Mathematical Representation of Forces

• Volume or body forces can be mathematically expressed using position vectors to denote where the force acts within a fluid element.

• The interaction between internal and external fluid surfaces can be represented by surface force equations, indicating how one part exerts pressure on another.

Properties of Surface Forces

• Surface force is characterized as an odd function concerning the normal direction; changing the normal's direction yields equivalent but opposite surface effects.

Vector Notation in Force Calculations

• In vector calculations, components are often denoted with indices (e.g., a_j), allowing for concise representation without needing extensive notation for dot products.

Understanding Tensors and Their Applications

Introduction to Stress and Strain

• The concept of stress involves force per unit area, which has both magnitude and direction. The orientation of the area is also crucial in defining stress.

• To express stress accurately, two specific directions must be specified, leading to the classification of these quantities as tensors.

Definition and Representation of Tensors

• Tensors are denoted by two subscripts; any tensor with two subscripts indicates its nature. Stress and strain are common examples of tensors.

Special Tensors: Kronecker Delta

• A second-order tensor known as the Kronecker delta (δᵢⱼ) is defined, where i and j can take values from 1 to 3 in three-dimensional space.

• The Kronecker delta equals 1 when i equals j (diagonal elements), represented mathematically as a 3x3 identity matrix with diagonal elements being 1 and off-diagonal elements being 0.

Alternating Tensor: Epsilon

• The alternating tensor (εᵢⱼₖ), a third-order tensor requiring three subscripts, contains a total of 27 elements in three dimensions.

• Non-zero values occur only when all indices are different; it equals 1 for cyclic permutations of indices and -1 otherwise.

Application in Vector Products

• The alternating tensor is essential for representing vector products (cross products).
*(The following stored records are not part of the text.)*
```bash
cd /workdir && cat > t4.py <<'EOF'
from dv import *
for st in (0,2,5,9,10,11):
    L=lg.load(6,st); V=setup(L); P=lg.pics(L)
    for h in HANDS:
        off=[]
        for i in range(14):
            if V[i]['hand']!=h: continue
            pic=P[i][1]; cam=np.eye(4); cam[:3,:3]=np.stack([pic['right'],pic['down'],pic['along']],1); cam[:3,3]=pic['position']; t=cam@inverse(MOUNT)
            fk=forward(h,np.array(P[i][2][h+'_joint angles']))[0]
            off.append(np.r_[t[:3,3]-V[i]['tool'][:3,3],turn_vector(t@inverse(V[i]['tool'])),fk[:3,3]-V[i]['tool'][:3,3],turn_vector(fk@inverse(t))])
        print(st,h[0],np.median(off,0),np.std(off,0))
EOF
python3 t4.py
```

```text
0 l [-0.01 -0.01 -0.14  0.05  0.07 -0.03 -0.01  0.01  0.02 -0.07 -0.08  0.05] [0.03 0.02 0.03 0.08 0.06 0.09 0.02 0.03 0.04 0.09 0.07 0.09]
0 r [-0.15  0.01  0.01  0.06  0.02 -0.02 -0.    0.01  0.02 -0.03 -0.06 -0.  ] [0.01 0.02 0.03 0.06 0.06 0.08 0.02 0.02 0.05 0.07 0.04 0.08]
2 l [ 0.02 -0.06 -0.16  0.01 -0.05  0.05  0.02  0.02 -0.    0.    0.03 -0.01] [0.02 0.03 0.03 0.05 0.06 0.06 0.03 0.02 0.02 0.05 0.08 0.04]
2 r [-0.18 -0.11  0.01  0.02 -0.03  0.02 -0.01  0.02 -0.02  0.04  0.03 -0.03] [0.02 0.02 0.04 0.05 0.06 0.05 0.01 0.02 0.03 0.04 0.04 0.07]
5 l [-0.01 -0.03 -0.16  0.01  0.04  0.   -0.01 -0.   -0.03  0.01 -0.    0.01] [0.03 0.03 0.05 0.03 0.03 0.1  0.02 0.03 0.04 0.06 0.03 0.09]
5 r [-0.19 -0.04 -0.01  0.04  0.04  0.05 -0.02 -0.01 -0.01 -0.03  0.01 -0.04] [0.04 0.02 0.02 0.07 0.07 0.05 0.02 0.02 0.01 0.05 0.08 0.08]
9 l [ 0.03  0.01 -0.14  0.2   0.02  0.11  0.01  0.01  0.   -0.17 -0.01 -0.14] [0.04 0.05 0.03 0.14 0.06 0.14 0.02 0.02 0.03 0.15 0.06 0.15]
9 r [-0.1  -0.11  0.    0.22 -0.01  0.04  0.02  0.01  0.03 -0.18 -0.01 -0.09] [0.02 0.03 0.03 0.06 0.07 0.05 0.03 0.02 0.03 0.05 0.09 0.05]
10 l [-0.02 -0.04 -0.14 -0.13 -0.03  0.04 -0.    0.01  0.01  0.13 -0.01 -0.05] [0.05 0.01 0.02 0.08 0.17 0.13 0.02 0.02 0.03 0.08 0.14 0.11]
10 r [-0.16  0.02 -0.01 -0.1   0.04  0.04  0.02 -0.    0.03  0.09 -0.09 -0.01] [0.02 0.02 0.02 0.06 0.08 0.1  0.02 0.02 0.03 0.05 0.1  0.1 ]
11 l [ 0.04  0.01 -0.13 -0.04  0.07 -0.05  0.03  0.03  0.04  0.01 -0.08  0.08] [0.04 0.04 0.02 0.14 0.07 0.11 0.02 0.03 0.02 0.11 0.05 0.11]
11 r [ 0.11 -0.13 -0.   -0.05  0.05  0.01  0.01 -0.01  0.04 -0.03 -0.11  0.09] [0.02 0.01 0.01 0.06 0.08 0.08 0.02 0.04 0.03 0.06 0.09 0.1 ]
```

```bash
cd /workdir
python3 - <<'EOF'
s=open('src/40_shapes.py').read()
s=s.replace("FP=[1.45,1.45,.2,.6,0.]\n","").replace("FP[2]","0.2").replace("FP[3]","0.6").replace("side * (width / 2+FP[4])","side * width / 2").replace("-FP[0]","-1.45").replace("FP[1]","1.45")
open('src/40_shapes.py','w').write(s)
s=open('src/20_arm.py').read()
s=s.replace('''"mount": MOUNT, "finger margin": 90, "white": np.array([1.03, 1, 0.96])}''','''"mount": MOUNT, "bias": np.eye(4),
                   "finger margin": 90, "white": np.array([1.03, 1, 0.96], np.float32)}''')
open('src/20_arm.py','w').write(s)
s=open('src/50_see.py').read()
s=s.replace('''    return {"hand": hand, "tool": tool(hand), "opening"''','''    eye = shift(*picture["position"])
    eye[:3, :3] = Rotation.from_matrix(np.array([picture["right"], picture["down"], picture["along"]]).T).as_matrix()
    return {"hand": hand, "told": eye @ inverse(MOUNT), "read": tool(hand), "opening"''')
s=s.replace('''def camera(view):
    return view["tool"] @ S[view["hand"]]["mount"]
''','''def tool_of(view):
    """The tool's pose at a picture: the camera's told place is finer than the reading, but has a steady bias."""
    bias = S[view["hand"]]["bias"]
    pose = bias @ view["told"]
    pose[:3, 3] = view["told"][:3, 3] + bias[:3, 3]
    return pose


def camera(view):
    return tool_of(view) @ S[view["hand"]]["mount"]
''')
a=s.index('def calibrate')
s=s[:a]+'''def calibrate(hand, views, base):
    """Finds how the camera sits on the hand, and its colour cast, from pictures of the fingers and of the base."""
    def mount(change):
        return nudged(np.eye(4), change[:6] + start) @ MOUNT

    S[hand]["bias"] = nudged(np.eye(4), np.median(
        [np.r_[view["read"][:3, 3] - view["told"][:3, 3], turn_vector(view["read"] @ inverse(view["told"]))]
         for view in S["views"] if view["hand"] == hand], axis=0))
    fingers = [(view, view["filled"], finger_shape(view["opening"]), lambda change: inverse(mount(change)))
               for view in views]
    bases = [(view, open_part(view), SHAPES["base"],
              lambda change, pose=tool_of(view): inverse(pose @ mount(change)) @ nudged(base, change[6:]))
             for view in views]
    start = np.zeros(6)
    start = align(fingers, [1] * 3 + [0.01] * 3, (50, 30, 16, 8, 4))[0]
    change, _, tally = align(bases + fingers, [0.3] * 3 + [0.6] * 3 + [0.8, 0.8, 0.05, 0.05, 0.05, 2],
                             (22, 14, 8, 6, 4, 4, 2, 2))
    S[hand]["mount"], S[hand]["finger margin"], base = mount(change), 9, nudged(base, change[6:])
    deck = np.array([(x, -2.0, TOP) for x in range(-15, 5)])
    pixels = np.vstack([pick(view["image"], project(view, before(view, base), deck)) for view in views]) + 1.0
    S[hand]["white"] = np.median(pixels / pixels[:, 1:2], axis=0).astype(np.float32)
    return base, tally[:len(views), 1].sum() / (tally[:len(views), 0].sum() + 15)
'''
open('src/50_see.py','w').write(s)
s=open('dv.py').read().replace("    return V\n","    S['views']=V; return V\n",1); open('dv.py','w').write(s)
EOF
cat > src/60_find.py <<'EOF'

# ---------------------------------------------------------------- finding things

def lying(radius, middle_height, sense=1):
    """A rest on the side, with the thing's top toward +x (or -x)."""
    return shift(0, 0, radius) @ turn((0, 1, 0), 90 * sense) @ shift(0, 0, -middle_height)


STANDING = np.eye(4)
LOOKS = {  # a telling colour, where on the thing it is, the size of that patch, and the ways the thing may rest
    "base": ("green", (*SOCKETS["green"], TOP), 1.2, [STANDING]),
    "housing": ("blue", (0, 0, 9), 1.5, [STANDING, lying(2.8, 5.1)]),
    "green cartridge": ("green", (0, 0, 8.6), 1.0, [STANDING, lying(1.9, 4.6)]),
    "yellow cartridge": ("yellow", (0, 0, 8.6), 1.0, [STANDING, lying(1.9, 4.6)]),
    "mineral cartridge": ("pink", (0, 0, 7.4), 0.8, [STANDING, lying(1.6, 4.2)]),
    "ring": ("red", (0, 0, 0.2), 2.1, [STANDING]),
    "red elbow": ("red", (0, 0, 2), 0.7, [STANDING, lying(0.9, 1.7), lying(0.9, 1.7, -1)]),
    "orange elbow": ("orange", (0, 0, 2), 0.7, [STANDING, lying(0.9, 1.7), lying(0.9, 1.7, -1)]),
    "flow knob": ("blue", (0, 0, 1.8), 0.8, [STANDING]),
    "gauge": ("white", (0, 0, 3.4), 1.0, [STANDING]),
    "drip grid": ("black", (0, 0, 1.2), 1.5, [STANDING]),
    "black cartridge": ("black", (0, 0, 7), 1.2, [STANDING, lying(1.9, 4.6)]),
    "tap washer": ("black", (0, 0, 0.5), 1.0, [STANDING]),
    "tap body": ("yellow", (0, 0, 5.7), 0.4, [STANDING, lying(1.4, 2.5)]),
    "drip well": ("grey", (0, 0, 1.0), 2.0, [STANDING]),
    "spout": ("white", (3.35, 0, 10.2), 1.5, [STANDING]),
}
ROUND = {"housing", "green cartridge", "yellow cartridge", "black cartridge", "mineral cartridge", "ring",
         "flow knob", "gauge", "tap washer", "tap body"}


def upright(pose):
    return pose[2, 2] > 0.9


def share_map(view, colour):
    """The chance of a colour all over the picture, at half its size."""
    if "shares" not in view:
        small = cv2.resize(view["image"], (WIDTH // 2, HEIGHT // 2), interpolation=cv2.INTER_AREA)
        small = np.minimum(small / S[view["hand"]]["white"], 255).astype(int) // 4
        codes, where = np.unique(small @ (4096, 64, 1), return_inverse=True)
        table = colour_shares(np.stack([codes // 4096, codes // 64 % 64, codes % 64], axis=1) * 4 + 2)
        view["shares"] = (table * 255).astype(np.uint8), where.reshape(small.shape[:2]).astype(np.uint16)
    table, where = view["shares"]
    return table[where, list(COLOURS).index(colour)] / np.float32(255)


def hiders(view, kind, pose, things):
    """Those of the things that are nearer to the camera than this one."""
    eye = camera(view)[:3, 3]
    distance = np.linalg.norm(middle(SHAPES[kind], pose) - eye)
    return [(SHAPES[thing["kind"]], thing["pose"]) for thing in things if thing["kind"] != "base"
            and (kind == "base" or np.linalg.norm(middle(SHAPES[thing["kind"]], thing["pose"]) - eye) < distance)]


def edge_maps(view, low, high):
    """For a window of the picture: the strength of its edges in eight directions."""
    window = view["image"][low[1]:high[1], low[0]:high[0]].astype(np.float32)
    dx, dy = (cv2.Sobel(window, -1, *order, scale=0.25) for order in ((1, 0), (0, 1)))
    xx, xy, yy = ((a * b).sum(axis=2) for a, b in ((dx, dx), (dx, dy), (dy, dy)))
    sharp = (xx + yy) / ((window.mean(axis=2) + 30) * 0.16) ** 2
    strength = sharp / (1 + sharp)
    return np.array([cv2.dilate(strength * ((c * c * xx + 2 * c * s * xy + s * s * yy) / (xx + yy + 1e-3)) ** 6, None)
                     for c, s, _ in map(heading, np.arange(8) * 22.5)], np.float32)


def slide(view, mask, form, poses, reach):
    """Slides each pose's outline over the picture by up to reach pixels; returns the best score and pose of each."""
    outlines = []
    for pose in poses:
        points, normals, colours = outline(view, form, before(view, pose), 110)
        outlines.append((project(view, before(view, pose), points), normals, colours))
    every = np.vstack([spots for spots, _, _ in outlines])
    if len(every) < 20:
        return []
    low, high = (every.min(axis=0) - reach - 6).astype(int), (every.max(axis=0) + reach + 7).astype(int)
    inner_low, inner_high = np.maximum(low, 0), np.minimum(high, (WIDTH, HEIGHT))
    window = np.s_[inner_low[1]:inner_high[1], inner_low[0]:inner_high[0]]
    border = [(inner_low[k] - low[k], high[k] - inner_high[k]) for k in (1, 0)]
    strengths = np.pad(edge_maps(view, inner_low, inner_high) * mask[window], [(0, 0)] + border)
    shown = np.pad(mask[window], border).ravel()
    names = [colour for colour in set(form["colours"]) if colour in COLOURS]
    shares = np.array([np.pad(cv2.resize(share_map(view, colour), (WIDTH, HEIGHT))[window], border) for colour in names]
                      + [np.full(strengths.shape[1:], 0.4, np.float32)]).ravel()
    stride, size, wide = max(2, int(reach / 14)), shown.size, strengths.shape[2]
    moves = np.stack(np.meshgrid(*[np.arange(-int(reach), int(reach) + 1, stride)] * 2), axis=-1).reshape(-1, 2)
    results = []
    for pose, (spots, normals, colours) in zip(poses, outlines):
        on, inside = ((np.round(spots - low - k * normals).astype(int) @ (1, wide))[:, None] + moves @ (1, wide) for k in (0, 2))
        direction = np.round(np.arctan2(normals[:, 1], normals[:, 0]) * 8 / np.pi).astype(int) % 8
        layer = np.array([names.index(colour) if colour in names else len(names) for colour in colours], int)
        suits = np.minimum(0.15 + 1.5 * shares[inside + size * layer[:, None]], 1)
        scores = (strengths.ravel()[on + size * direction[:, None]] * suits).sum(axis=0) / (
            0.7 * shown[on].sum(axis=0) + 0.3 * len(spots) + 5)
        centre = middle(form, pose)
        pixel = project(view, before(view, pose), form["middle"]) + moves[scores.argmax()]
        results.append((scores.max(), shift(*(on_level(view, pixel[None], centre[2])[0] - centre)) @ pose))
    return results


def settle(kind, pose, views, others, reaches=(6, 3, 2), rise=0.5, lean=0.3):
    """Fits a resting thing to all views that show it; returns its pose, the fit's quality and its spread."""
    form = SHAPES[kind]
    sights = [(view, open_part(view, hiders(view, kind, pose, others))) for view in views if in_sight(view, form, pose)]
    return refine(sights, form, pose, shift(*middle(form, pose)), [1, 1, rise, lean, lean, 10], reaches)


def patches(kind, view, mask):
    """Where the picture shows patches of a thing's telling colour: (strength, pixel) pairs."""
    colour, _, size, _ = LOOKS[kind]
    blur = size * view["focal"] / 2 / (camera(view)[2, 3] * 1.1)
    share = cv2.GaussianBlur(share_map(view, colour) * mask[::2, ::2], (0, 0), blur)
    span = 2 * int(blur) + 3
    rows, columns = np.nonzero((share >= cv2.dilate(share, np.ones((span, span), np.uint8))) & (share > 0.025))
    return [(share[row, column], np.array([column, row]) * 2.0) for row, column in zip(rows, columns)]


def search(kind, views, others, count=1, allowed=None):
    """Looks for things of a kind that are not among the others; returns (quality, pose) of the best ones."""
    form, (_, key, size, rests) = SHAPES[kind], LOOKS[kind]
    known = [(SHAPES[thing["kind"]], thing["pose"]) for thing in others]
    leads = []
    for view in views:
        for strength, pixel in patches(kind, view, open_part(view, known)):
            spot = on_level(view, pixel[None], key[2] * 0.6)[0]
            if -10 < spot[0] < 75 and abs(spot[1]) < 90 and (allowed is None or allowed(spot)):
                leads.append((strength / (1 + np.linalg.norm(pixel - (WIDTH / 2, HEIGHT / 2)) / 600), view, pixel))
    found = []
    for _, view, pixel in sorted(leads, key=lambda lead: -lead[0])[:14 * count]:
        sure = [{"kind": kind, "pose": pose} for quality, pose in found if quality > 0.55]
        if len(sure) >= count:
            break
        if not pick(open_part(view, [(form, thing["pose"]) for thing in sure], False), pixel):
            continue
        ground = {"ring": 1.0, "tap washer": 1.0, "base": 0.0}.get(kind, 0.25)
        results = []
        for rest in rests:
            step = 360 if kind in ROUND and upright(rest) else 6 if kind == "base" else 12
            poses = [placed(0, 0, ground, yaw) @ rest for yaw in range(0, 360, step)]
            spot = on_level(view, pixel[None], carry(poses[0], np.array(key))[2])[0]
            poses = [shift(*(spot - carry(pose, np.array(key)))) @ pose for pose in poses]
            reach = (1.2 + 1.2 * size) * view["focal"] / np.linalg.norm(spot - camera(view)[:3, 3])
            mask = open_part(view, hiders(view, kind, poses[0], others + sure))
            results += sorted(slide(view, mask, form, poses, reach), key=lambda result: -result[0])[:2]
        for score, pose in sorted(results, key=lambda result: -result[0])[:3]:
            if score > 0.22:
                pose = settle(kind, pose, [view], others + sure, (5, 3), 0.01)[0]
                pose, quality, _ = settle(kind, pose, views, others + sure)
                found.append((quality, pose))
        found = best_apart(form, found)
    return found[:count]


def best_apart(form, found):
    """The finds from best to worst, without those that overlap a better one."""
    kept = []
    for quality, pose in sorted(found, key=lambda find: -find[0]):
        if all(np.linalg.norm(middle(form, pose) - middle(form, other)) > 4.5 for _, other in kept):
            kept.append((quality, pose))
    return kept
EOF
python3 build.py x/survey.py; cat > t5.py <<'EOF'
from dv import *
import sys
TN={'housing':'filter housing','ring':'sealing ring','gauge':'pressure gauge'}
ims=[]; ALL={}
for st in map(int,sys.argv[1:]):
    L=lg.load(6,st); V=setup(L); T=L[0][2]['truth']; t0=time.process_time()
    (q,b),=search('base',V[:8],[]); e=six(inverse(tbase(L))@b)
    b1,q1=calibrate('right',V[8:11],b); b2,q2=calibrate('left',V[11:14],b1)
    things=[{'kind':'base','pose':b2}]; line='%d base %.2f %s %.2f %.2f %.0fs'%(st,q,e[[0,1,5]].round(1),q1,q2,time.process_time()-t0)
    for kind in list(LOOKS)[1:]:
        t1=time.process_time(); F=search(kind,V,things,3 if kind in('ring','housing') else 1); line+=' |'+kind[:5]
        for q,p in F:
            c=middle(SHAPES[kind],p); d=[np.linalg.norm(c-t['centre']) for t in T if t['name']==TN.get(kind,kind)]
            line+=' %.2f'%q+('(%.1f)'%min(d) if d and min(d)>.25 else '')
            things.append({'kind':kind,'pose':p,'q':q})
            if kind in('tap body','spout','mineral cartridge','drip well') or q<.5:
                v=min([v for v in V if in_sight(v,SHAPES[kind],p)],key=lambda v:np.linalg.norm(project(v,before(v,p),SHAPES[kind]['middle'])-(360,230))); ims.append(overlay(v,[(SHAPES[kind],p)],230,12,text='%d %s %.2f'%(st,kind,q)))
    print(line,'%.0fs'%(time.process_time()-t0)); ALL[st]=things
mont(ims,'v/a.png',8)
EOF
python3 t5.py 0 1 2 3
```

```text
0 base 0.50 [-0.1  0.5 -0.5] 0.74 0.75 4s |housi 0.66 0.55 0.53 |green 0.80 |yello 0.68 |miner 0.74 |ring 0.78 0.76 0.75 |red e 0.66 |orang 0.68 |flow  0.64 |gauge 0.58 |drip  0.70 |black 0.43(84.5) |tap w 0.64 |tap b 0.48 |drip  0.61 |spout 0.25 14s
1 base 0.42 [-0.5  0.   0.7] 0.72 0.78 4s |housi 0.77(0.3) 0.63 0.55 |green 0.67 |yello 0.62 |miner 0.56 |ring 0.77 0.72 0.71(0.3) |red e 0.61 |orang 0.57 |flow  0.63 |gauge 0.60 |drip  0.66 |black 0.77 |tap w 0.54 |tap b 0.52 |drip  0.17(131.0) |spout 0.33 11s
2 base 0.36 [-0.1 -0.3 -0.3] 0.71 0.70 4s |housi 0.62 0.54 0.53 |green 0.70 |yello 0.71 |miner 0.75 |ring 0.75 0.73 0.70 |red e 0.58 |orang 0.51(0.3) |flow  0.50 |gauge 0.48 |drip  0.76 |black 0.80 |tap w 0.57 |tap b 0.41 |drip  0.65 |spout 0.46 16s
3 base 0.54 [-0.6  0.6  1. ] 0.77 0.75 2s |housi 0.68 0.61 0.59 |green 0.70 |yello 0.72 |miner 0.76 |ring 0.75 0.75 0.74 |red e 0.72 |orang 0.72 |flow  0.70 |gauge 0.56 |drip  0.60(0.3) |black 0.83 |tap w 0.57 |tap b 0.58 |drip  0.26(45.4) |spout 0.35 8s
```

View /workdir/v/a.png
For example, the expression a × b can be written using εᵢⱼₖ notation.

• When evaluating components like ε₁₂₃, it yields non-zero results under specific conditions where indices are distinct. This leads to expressions such as a₂b₃ - a₃b₂ for vector products.

Index Notation Insights

• Indices that appear more than once are termed dummy indices; they can be interchanged without altering the meaning of the expression. For instance, d uᵢ/d xⁱ can also be expressed as d uʲ/d xʲ without loss of generality.